I was reminded of Comedian Mae Martin’s hit series Feel Good, which illustrates the crossover and replacement behaviours of romance, sex, ‘love’ and how they interact with addiction.

The Chicago Review critiques the novel for failing to really grapple with addiction, but I think it does. One of the issues with addiction in life and fiction is that people expect rock bottom to produce an immediate epiphany. It often doesn’t, and certainly doesn’t with Jane.

In the End

Driving at Night in LA

Many people have disliked the novel because the protagonist is unlikeable.

Specifically because she drinks while pregnant. There’s a moment where she asks her colleague Darryl, (who appears to have his own addiction issues) to buy her beer. He flatly refuses, but asks if she’s ok; she rejects his friendship and concern. She accelerates to a dark and self destructive climax, via creating a whole fantasy scenario in her head.

In an interview, the author pointed out that “becoming pregnant doesn’t transform you into a good person.” – I think this is the other reason so many people were uncomfortable with Pizza Girl. We mythologise motherhood, turn mothers into saints and queens for having procreated. (I guess it’s supposed to compensate for the lack of actual support we give parents). So a mother who bucks that narrative, who eats junk, drinks, lusts after another woman… it breaks that sanctified, traditional ideal in our heads.

By the end of the novel, while she’s cutting back, she is still drinking while pregnant. I think part of the reason it’s uncomfortable (apart from the obvious) is that in both addiction and literature, we typically expect a redemption arc, and the author withholds that.

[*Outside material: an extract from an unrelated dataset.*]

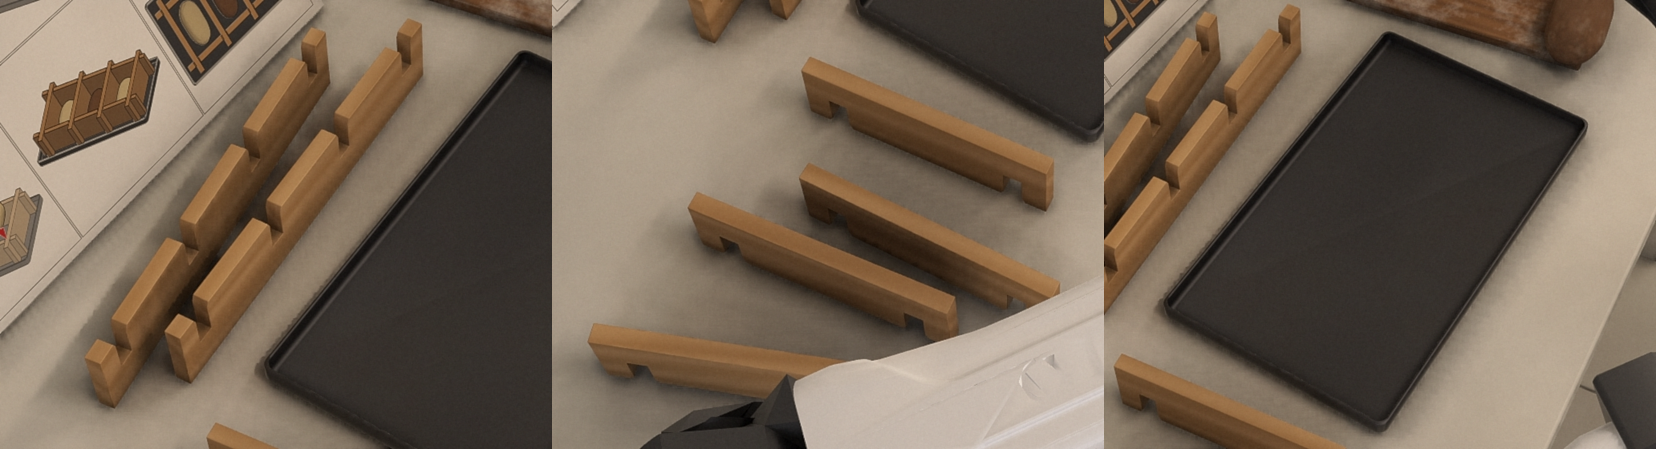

I like it. I like that it doesn’t gloss over Jane’s flaws, and doesn’t follow the typical narrative. I liked that the unlikeable protagonist was a woman, pregnant woman, which is still subversive in narrative. I like that you see the wreckage Jane causes in her life. I wondered what she could have achieved if she got the help she needed.

Overall, this is an excellent, if uncomfortable read. I look forward to whatever Jean Kyoung Frazier writes next.